19. A social scientist finds that after controlling for income and education, the effect of race on health outcomes is reduced but still statistically significant. The most appropriate conclusion is:

(a) Race directly causes health disparities (b) Income and education are more important than race (c) After accounting for differences in income and education, race is still associated with health outcomes, suggesting additional unmeasured factors or direct effects (d) The regression is invalid because race cannot be randomly assigned

Answer **(c) After accounting for differences in income and education, race is still associated with health outcomes, suggesting additional unmeasured factors or direct effects.** This is similar to James's criminal justice analysis. The coefficient shrinks (because some of the racial disparity is explained by income and education differences), but it doesn't disappear. Option (a) is too strong — regression cannot prove direct causation. Option (b) makes an unsupported comparison. Option (d) is incorrect — regression can and does study variables that cannot be randomized; it just can't establish causation for them.
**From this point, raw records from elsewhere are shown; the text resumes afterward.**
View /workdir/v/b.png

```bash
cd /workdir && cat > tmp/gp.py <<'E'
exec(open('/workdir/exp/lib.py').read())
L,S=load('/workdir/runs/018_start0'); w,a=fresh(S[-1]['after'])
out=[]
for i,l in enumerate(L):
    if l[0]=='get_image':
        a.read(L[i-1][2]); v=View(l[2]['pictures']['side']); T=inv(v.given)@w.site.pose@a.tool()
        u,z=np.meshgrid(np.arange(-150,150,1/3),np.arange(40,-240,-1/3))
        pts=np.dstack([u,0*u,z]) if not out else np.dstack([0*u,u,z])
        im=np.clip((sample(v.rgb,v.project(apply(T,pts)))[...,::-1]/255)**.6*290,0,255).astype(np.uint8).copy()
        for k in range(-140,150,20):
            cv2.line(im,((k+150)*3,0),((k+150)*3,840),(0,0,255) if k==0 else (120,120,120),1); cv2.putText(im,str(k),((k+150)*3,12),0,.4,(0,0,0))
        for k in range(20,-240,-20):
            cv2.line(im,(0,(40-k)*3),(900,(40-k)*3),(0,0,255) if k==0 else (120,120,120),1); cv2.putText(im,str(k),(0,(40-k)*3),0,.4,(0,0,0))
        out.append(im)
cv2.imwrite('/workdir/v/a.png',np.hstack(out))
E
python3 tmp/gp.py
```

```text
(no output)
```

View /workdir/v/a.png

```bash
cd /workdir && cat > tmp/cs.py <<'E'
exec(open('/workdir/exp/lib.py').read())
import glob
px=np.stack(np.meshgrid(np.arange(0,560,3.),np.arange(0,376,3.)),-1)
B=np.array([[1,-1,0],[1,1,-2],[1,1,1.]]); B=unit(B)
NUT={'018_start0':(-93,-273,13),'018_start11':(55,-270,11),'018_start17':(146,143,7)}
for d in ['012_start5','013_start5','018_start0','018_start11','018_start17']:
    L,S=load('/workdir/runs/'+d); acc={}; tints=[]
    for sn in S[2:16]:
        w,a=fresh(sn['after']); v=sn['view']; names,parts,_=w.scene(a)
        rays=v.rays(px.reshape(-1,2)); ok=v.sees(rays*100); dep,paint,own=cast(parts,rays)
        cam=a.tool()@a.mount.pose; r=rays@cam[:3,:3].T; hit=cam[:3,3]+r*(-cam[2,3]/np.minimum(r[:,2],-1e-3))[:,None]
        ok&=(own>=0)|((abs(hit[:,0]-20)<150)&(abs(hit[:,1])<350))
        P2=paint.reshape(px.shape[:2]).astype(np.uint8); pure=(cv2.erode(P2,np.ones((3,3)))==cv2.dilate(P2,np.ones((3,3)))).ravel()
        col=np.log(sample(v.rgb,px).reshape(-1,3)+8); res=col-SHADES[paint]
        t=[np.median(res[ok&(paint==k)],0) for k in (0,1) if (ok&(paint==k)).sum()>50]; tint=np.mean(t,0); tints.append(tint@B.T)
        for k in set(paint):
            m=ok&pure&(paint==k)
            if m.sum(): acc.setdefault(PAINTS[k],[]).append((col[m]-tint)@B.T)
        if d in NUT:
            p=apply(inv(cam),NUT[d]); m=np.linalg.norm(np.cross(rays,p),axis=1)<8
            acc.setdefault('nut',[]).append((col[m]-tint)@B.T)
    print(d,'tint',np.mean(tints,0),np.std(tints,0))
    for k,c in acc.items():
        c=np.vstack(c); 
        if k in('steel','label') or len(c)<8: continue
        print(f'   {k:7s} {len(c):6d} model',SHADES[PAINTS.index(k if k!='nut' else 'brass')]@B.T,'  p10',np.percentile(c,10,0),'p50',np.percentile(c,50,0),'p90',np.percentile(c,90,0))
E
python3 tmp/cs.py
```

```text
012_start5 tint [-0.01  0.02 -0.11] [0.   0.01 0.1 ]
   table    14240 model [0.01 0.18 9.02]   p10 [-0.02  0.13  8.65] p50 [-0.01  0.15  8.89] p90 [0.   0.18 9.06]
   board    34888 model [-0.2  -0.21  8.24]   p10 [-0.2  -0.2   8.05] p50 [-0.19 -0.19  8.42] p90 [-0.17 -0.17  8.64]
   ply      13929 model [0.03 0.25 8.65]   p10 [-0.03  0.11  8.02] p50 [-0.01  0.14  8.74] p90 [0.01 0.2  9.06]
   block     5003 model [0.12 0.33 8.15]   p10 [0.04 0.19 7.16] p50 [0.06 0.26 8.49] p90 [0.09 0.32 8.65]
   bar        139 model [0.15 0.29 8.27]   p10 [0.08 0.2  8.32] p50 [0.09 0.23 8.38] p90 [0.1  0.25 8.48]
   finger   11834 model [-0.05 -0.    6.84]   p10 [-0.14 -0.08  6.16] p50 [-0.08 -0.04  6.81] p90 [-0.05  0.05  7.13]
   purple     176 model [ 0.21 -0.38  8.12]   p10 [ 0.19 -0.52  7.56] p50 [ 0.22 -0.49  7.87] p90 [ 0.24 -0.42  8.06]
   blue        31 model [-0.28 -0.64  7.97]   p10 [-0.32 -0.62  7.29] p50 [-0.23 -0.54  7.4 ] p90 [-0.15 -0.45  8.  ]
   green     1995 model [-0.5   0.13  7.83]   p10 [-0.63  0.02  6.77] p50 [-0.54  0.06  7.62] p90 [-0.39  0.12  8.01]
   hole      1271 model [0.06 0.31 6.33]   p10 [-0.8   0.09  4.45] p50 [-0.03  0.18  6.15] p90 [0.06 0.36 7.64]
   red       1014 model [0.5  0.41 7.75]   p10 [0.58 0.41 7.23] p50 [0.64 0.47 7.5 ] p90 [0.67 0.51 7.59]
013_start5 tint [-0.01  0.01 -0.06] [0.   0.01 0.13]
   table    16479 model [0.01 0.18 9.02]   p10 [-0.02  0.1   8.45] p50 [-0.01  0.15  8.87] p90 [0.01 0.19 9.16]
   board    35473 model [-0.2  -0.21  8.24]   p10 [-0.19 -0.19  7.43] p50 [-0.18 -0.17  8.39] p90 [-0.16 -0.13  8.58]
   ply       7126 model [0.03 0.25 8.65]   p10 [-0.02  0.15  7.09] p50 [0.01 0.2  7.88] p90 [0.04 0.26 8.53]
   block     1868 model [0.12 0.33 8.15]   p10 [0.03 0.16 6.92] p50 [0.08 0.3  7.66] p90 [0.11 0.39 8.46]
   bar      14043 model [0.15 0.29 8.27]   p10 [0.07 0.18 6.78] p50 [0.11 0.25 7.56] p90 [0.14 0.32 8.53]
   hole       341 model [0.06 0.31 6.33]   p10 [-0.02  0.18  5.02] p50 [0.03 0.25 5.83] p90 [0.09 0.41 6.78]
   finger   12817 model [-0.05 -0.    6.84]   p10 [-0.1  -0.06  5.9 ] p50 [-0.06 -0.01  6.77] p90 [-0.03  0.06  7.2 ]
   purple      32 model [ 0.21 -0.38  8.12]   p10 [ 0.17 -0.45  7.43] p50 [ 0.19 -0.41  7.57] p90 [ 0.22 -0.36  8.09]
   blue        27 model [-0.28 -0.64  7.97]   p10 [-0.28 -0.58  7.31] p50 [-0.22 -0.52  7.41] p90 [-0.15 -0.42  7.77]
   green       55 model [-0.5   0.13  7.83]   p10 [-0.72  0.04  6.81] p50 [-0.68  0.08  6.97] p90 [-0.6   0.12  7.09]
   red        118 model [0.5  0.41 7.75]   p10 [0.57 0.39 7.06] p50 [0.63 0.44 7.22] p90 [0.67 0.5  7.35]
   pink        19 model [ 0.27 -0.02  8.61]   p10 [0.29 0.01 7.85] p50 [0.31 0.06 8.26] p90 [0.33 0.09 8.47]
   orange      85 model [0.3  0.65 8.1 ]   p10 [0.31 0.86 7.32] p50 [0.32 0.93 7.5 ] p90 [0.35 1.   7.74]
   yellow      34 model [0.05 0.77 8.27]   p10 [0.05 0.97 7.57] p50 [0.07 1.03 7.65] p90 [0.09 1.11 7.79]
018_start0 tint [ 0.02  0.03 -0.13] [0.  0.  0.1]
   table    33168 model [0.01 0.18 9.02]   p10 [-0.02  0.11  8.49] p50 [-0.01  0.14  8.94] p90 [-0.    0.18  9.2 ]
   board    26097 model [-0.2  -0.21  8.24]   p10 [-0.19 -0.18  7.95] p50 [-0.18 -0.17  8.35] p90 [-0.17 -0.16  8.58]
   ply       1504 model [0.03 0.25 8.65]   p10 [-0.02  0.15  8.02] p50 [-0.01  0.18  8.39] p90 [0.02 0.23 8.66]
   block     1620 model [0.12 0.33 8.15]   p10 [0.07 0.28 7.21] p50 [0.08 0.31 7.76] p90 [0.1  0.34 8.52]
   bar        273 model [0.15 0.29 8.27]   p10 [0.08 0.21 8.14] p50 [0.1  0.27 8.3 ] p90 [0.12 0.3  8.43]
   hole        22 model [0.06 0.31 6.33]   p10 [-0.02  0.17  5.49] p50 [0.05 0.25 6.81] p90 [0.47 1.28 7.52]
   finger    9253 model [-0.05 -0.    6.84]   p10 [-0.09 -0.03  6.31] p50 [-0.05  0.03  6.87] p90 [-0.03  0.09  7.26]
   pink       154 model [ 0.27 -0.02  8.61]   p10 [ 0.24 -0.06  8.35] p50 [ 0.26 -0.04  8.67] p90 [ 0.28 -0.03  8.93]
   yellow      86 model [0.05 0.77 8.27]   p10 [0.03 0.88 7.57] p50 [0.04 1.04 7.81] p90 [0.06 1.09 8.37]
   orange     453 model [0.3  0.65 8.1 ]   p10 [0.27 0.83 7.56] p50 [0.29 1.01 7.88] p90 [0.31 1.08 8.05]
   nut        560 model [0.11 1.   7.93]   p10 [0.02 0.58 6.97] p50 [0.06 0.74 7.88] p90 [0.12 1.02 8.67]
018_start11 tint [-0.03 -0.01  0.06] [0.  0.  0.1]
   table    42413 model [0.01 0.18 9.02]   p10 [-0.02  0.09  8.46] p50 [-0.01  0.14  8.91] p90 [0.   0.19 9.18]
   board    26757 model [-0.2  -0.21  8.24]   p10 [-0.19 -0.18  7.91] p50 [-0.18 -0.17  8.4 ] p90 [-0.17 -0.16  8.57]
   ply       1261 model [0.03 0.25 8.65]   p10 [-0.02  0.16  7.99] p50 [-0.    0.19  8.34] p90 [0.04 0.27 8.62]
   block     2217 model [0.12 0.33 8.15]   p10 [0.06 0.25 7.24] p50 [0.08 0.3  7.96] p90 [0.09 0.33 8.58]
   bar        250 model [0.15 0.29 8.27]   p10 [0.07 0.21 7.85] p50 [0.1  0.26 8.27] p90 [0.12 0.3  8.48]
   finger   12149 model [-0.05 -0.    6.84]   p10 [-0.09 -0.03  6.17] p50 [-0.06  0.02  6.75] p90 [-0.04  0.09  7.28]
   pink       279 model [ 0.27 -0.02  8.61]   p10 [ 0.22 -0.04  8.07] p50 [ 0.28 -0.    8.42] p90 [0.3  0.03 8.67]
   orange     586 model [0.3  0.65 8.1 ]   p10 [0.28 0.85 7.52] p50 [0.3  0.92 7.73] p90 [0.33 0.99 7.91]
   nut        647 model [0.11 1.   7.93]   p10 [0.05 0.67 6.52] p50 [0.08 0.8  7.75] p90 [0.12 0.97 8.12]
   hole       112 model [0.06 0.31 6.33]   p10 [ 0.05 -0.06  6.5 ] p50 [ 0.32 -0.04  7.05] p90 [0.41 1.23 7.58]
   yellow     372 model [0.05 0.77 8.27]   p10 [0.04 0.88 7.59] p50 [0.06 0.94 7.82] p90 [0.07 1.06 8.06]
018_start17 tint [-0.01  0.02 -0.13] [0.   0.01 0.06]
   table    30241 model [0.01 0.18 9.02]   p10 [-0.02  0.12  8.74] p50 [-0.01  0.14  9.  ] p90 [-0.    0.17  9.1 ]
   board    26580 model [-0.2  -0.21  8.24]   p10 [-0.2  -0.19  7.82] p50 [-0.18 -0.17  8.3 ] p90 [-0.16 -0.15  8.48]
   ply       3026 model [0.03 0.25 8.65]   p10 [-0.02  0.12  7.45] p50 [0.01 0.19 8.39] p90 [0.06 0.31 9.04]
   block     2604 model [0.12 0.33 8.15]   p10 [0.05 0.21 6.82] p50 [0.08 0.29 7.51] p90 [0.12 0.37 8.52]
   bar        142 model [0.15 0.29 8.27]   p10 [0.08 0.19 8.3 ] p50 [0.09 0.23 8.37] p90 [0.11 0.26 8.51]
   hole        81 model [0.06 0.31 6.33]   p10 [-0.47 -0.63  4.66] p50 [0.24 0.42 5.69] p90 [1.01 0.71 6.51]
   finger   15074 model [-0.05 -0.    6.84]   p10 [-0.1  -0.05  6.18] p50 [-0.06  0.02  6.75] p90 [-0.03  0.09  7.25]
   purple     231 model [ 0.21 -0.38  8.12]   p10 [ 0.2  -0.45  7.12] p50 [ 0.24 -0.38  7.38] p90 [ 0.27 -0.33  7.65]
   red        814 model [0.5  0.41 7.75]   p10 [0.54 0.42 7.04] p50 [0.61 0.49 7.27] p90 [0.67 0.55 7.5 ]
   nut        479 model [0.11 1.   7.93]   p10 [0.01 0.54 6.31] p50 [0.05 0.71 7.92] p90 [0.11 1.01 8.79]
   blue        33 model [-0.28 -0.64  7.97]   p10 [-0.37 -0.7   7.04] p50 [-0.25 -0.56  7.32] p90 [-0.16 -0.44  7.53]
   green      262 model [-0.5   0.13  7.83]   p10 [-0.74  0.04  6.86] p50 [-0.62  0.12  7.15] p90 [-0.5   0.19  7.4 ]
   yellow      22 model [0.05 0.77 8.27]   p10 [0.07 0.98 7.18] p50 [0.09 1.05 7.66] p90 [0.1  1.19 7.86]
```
20. You're advising a student who has $n = 40$ observations and wants to include 8 predictors. You should:

(a) Encourage them — more predictors always improve the model (b) Warn them that they have only 5 observations per predictor, well below the 10-15 recommended, and suggest reducing the number of predictors (c) Tell them this is fine as long as $R^2 > 0.50$ (d) Suggest they use forward selection to include all 8 anyway

Answer **(b) Warn them that they have only 5 observations per predictor, well below the 10-15 recommended, and suggest reducing the number of predictors.** With $n = 40$ and $k = 8$, there are only 5 observations per predictor. This creates serious risks of overfitting — the model will capture noise rather than signal, and $R^2$ will be misleadingly high. The adjusted $R^2$ formula shows this: $n - k - 1 = 31$, meaning a large fraction of the sample is "used up" by the model. The student should either collect more data or reduce the number of predictors to 3-4 based on substantive reasoning.